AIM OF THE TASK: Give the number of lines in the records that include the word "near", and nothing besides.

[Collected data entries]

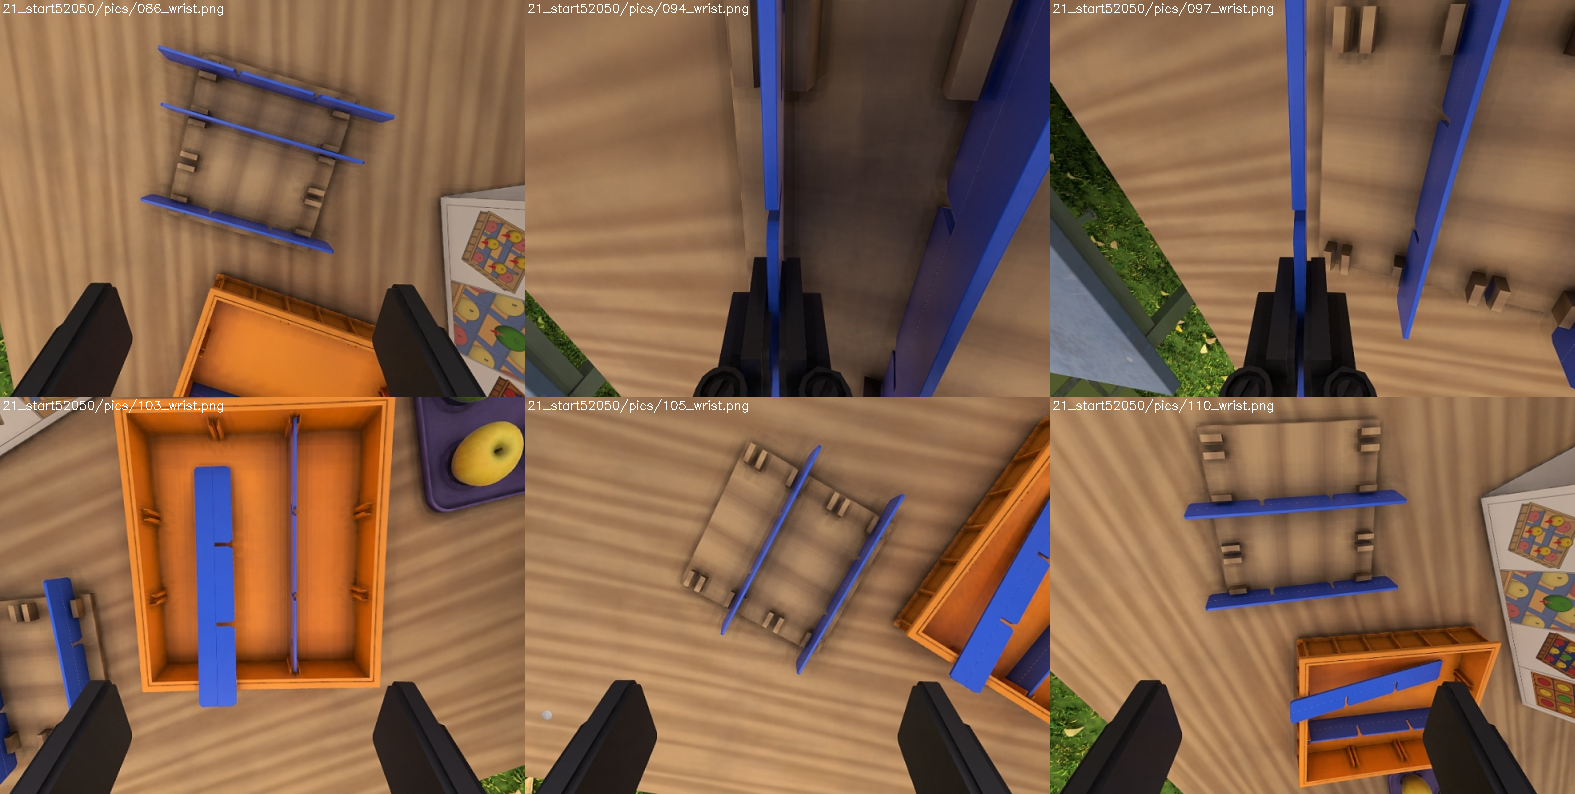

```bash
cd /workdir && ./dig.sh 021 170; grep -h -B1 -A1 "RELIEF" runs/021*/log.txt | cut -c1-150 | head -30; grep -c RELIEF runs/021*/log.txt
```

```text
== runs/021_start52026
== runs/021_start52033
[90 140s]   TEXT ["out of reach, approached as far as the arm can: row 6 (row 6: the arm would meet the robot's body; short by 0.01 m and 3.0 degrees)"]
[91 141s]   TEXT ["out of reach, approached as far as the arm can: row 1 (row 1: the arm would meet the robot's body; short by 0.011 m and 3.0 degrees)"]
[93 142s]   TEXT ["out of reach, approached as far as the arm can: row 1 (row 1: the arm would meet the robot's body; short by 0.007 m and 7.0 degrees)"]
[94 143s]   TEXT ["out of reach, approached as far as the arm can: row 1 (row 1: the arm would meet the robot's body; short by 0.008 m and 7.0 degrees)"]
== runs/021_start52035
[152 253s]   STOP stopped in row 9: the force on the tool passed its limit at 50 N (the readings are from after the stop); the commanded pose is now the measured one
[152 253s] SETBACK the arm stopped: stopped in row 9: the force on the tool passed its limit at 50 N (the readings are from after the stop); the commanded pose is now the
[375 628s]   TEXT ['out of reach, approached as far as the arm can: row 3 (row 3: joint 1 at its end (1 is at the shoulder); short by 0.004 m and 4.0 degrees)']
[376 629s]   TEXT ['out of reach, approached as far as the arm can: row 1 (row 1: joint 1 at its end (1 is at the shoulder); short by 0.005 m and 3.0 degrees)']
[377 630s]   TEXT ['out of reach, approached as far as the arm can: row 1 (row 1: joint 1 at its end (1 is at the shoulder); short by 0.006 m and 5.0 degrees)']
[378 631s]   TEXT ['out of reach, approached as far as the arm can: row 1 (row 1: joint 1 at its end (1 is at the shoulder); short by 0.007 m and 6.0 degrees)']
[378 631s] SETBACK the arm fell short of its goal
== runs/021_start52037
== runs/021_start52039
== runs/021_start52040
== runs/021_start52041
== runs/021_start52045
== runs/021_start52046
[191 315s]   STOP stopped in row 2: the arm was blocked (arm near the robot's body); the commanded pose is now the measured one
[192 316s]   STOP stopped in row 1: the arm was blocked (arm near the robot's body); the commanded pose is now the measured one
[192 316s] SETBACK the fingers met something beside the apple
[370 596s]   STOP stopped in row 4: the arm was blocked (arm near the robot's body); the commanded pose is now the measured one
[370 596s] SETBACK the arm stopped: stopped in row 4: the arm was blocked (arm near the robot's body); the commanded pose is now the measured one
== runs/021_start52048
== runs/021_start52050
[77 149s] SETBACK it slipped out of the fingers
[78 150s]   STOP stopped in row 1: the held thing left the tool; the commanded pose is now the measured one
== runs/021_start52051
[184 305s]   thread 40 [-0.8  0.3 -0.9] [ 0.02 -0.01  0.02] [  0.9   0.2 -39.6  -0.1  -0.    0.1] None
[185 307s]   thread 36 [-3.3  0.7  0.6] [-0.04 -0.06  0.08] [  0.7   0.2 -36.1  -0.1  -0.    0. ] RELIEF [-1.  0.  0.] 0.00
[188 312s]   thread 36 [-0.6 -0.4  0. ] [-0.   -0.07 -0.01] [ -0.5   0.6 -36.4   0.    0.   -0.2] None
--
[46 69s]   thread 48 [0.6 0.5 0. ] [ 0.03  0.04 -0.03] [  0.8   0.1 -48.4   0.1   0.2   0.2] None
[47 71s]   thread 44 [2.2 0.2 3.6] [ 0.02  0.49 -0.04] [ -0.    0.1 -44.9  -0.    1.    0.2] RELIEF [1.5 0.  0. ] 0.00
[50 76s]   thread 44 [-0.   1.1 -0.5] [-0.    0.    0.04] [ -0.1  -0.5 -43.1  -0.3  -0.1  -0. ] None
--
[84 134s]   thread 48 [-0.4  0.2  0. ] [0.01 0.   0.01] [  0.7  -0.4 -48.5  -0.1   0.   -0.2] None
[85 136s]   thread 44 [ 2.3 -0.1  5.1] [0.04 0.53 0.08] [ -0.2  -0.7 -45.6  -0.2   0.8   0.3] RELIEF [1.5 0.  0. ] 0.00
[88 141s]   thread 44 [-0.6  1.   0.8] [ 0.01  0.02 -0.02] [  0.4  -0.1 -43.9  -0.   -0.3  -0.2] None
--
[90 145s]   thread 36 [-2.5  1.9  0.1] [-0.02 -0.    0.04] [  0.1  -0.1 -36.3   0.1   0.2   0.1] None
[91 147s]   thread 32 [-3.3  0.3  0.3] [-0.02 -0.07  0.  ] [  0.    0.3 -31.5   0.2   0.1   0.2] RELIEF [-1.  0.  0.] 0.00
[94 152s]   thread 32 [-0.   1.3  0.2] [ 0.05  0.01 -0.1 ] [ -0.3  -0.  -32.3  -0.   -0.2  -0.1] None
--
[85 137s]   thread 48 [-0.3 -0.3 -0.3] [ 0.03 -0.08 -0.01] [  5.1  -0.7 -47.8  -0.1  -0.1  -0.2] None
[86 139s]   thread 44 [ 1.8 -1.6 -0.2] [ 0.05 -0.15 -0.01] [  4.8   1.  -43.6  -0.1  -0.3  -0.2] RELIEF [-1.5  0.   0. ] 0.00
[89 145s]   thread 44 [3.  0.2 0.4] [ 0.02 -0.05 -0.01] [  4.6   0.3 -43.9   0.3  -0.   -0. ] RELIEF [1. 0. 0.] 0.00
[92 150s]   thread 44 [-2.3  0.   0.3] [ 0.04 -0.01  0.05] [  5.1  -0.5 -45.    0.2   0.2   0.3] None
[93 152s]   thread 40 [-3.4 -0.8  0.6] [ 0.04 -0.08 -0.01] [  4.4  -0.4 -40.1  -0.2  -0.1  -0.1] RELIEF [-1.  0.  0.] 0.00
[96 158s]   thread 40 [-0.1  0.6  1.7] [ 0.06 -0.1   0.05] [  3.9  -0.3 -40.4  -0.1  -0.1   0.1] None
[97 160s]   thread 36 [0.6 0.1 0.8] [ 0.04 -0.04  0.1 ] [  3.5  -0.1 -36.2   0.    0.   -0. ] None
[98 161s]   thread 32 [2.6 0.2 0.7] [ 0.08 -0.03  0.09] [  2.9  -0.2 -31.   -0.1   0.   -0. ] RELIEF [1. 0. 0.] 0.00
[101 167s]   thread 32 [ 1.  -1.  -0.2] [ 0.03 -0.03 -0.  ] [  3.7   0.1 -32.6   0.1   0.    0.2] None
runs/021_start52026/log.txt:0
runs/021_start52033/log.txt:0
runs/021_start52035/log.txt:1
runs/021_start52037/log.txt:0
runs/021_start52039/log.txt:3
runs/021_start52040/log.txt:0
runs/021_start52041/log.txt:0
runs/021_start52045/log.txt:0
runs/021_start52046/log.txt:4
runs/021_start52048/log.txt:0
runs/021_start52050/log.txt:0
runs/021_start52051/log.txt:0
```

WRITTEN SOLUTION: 4